Desmadre policial y prepotencia política detrás de la violencia en Santa Fe

 

“Cuando más alto trepa el monito (¡así es la vida!) el culo más se le ve”
Patricio Rey y los Redonditos de Ricota, en Juguetes perdidos

 

La violencia letal en la ciudad de Rosario escala hacia los extremos, alcanzando las cifras más altas de su historia. Homicidios, femicidios, sicariatos, balaceras, robos violentos, conflictos interpersonales entre grupos de jóvenes con armas de fuego. Una violencia mimética, que no tiene capacidad para detener la venganza privada; una violencia que genera más violencia, que invita a que se resuelvan las disputas o malentendidos apelando a la violencia o a la amenaza de la violencia.

Estas noticias llegan en medio de otro escándalo político en la provincia de Santa Fe que, está visto, durará unos cuantos años. Empezó con las destituciones de los ministros de Seguridad, Marcelo Sain y Jorge Lagna, y continuó con las investigaciones del Ministerio Público de la Acusación a Sain y su equipo, que ya acumulan tres acusaciones: dos por irregularidades en la compra de armas y motos, y la otra, en las últimas semanas, por violación a la Ley Nacional de Inteligencia (ley 25.520), concretamente por “obtener información, producir inteligencia y almacenar datos sobre personas por el sólo hecho de sus acciones privadas, opinión política, adhesión o pertenencia a organizaciones partidarias, sociales, sindicales o laborales y por actividades lícitas que desarrollan en la Provincia de Santa Fe”, pero también como jefe de la asociación ilícita, por abuso de autoridad por dictado de órdenes contrarias a la ley, violación de secretos, encubrimiento calificado y malversación de caudales públicos.

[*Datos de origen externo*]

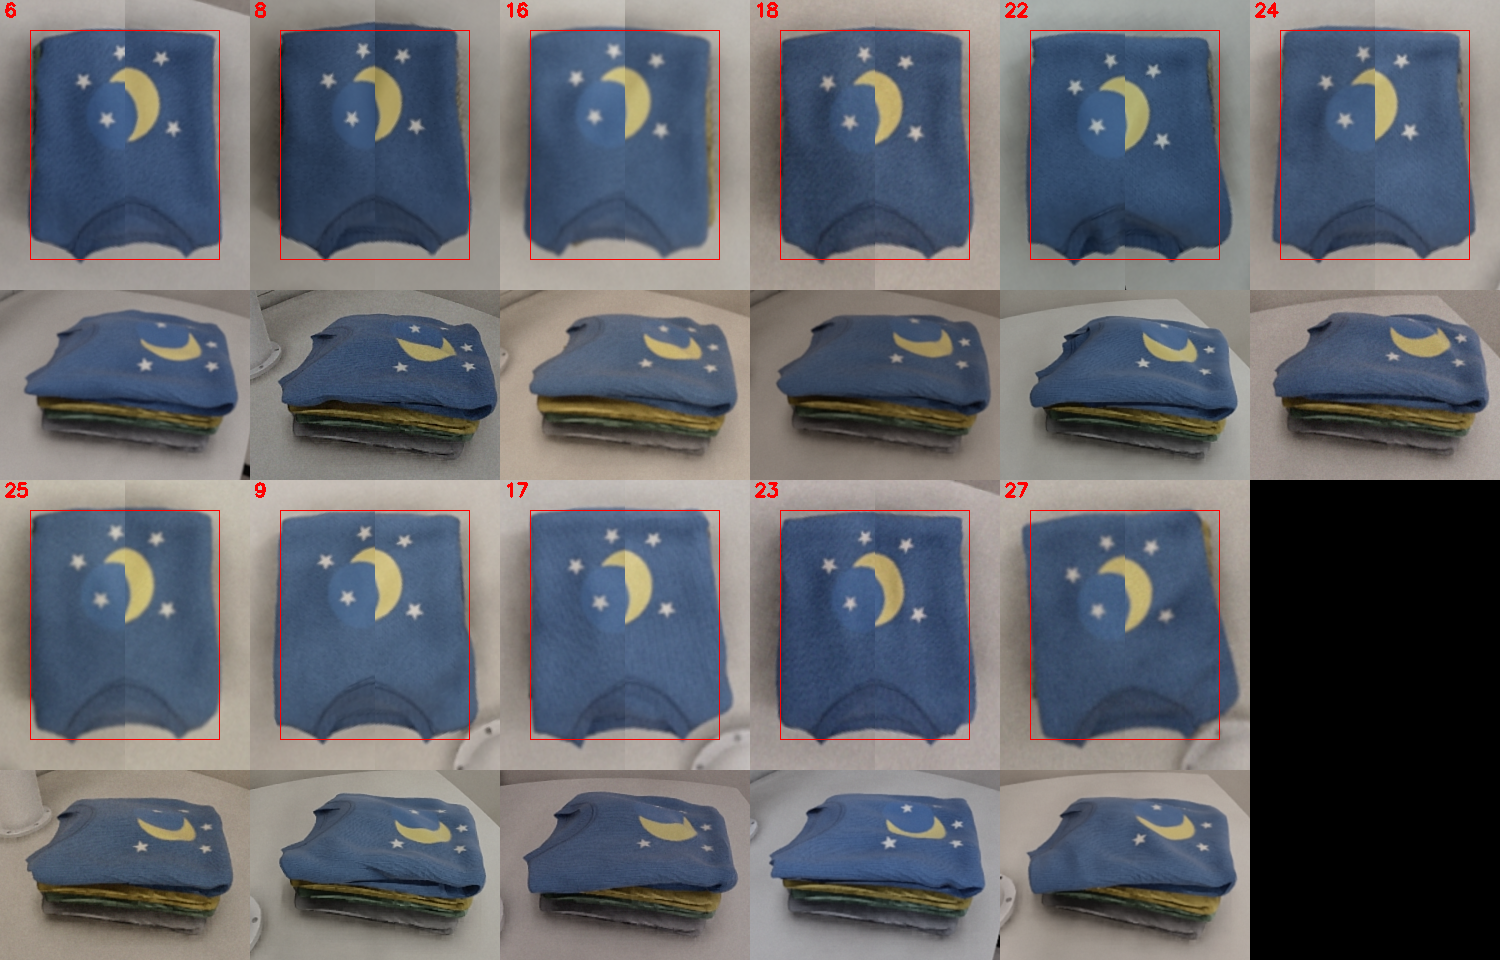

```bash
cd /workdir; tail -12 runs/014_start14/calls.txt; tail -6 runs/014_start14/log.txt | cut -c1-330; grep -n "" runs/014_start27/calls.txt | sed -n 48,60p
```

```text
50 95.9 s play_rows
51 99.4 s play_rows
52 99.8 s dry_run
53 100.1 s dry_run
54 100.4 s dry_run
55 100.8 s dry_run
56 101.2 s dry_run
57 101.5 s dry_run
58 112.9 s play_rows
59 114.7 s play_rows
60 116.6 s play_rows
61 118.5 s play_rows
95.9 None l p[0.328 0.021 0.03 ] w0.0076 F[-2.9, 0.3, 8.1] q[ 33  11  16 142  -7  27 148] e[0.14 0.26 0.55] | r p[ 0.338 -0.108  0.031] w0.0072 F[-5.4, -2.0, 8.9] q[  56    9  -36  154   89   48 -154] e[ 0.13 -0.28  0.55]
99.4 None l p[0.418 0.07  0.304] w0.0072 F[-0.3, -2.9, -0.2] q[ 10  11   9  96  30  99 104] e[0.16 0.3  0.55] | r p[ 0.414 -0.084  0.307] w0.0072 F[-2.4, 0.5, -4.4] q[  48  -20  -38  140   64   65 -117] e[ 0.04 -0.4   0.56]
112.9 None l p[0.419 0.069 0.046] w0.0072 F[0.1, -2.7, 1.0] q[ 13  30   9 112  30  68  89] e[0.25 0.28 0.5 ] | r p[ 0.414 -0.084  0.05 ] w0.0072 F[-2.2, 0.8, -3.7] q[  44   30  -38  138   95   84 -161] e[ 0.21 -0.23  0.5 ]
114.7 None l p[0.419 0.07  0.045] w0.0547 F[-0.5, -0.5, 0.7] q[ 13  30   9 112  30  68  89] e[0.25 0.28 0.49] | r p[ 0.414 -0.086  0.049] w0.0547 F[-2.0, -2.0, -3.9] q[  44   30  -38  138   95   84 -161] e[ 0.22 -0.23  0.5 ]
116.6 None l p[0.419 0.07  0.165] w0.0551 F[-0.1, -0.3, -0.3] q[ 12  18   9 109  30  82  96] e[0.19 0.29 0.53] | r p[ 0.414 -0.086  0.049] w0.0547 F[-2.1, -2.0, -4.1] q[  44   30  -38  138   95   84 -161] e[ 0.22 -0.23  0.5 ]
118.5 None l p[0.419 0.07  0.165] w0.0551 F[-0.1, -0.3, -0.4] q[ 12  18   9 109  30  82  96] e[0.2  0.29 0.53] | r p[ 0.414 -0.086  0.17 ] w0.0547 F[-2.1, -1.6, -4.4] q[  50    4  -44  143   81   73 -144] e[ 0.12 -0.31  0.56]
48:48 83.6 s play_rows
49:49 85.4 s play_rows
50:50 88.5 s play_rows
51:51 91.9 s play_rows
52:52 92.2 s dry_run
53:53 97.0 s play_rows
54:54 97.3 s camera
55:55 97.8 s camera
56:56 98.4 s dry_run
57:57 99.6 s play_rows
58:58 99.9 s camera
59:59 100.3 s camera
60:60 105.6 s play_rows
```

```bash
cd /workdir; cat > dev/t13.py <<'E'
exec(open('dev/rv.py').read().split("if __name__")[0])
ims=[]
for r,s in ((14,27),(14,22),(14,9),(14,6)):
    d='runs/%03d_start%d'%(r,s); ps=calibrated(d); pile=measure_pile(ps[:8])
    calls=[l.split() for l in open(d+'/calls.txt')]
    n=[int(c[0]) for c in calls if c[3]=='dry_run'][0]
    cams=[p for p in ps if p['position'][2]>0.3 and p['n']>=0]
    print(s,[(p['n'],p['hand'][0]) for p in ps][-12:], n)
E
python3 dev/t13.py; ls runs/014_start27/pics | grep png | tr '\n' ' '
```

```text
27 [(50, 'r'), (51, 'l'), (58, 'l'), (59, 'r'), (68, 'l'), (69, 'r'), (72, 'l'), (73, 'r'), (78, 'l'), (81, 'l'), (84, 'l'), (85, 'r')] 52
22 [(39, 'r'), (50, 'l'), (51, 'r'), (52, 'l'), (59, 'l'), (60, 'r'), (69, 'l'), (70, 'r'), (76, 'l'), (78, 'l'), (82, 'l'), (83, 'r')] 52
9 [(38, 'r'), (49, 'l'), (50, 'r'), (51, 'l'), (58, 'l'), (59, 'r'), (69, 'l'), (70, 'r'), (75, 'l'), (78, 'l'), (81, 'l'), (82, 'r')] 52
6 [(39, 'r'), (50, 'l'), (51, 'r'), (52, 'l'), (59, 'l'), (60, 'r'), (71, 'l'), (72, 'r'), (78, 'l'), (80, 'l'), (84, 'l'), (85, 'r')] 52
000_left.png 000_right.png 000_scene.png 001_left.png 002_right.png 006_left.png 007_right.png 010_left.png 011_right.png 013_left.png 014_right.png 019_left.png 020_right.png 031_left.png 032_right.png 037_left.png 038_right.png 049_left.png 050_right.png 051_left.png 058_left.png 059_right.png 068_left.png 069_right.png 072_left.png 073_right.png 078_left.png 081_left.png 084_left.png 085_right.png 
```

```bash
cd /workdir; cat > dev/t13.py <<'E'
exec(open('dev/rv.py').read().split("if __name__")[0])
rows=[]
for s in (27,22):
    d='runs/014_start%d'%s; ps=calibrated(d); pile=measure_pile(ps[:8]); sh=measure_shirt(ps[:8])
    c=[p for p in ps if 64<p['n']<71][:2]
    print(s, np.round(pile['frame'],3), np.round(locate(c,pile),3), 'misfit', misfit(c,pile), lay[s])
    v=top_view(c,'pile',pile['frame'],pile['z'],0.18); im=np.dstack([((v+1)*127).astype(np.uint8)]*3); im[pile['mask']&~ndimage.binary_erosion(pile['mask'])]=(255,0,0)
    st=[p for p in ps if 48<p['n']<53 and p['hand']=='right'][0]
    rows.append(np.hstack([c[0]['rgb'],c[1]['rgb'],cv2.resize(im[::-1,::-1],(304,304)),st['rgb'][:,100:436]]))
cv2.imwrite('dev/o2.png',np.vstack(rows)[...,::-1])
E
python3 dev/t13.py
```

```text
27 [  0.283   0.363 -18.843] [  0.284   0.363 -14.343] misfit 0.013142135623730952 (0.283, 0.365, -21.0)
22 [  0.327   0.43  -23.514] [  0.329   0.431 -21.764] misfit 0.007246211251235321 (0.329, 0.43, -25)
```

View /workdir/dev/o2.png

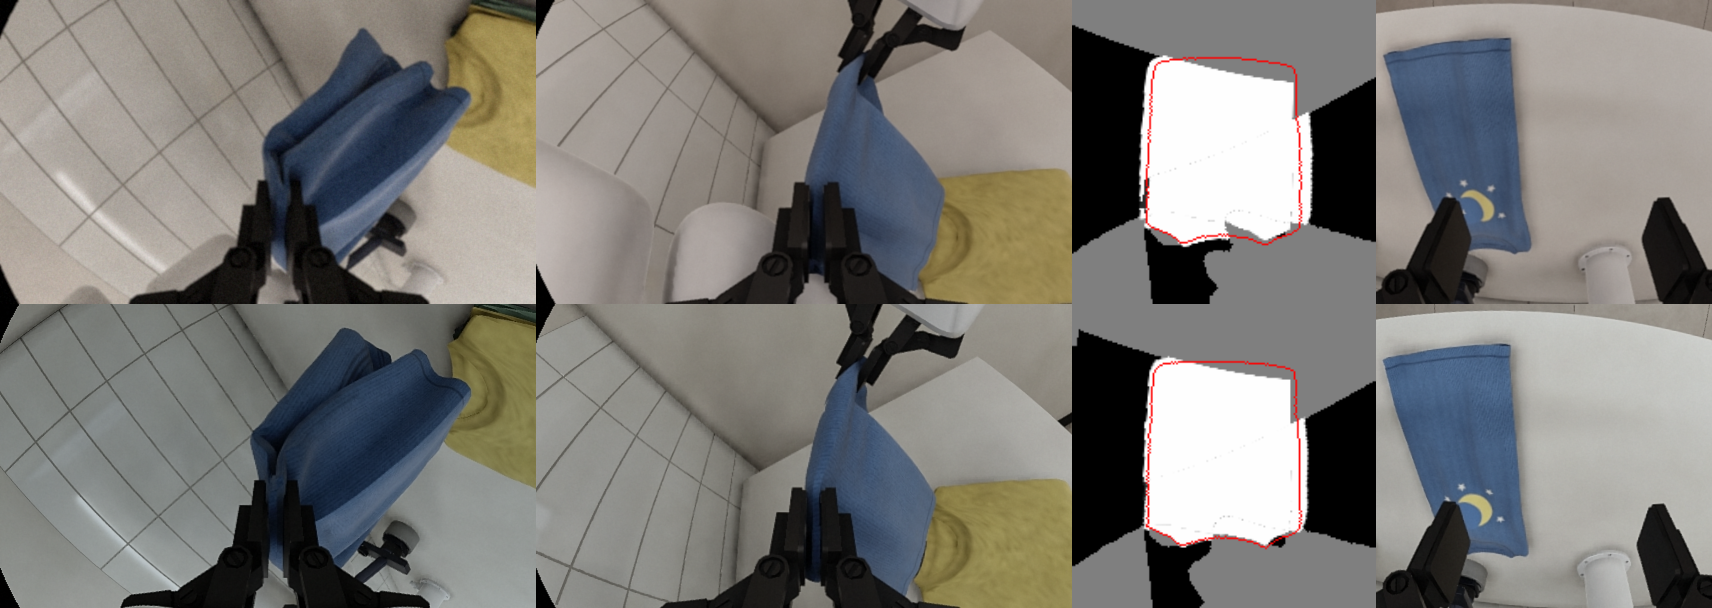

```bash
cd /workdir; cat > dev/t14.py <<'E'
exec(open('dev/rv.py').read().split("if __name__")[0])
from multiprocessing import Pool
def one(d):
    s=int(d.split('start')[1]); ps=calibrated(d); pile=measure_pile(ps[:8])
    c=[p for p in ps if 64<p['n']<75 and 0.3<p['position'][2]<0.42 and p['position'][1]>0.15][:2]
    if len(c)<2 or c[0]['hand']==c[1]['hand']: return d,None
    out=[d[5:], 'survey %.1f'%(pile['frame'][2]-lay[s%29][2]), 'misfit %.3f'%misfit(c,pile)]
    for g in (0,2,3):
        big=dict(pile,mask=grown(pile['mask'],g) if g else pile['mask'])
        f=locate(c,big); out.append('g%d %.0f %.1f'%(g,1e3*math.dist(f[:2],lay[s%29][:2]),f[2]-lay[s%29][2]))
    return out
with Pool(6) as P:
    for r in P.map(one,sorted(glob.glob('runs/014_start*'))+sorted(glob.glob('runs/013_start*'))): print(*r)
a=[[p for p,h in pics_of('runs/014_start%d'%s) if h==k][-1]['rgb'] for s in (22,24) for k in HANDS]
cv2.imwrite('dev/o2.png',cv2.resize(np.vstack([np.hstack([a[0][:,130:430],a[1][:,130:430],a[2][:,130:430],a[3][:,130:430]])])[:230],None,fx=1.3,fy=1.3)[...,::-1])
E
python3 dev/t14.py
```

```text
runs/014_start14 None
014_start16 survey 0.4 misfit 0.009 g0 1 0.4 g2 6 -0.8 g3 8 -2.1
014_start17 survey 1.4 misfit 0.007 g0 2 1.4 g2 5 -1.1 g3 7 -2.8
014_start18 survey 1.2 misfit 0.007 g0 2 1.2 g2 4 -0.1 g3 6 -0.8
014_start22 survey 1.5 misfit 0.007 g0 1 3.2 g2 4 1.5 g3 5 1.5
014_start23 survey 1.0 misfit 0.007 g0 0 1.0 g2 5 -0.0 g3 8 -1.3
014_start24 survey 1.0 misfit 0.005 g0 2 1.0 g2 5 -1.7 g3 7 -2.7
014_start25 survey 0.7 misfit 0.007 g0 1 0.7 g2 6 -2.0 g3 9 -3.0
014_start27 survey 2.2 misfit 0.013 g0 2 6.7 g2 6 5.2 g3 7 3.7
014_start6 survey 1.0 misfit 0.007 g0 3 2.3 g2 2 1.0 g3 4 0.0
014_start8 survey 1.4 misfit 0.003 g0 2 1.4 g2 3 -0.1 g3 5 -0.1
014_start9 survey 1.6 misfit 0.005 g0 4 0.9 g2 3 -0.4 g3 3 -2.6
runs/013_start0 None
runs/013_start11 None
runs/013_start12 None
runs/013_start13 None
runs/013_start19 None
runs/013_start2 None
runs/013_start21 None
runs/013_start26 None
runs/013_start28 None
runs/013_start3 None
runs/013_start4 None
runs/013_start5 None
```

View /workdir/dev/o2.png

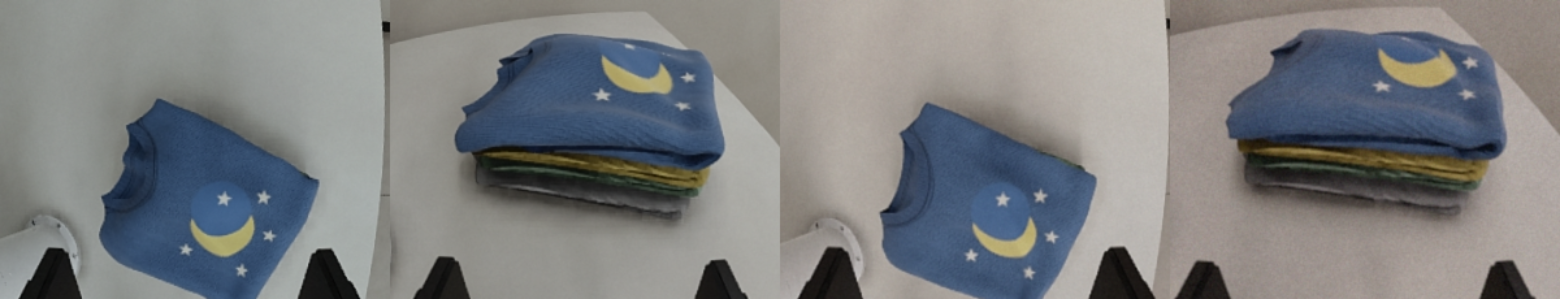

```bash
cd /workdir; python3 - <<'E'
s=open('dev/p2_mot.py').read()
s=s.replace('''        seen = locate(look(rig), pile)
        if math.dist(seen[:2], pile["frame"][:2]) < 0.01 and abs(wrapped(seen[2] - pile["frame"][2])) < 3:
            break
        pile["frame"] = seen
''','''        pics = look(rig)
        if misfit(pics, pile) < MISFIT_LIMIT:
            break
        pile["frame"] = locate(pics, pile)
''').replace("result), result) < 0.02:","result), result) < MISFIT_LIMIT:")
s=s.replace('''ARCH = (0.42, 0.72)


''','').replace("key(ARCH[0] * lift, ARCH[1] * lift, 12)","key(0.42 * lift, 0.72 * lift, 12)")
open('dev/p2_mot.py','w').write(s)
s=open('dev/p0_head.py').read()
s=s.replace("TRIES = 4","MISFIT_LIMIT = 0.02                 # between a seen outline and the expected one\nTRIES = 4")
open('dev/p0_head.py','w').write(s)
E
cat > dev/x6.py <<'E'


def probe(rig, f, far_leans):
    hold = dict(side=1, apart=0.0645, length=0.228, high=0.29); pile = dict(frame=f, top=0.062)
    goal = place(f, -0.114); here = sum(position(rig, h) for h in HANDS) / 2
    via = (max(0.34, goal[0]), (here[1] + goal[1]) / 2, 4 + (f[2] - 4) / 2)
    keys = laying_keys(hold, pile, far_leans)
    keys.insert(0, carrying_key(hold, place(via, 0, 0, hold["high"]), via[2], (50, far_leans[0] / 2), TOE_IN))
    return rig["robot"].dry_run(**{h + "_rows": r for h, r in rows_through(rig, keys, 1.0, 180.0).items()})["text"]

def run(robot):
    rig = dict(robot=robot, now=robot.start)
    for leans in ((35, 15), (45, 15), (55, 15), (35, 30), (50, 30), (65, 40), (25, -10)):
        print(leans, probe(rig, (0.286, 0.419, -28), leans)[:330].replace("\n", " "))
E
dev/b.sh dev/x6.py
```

La violencia tiene múltiples factores que exceden a la política. Sin embargo, nos preguntamos cuánto del alza de esa violencia está vinculado a la política, no a la violencia política sino a la incapacidad del actual gobierno para encuadrar a la policía o, mejor dicho, a la prepotencia política de sus principales funcionarios, que prescindieron de los diálogos que reclama cualquier acuerdo político para hacer frente al desmadre policial.

Se tiene dicho que la policía es una corporación que actúa según sus propios intereses, una agencia separada y separable del resto de la sociedad. Su autonomía es la consecuencia del desgobierno de la política, es decir de una dirigencia política que delega en las cúpulas policiales el gobierno de la seguridad. La cesión no es gratuita: a cambio de tranquilidad, la policía puede hacer sus propios negocios y, de esa manera, sus principales figuras enriquecerse durante un tiempo. Un enriquecimiento que, por supuesto, contribuye a financiar el juego electoral en las provincias. La recaudación policial se organiza piramidalmente y cuenta muchas veces con el amparo, la participación y el descontrol de muchos sectores de la familia judicial. No se nos escapa que la participación de la política en la caja policial, a esta altura, resulta inevitable, puesto que es la manera que tiene la gestión política de testear a la policía, de seguirle el pulso a la regulación policial, no dejarla sola. Pero esa participación tiene o tendría que tener una fecha de vencimiento impuesta por un acuerdo político a los fines de evitar que su perpetuación enquiste lógicas que puedan transformar al Estado en otra cosa, un Estado cada vez más débil a la hora de detener la violencia y llevar seguridad al resto de los ciudadanos.

Ahora bien, lo que está ocurriendo en Santa Fe contradice esta teoría formulada alguna vez para pasar en limpio lo que fuera la performance de la Policía Bonaerense durante el duhaldismo y un poco más también. Las policías no son siempre las mismas policías, y las dirigencias políticas no suelen tener los mismos intereses y la misma muñeca política para encuadrar a sus policías. Como sea, el aumento de la violencia es –también– la expresión de la incapacidad de la política para encuadrar a la policía, para evitar o revertir su desmadre.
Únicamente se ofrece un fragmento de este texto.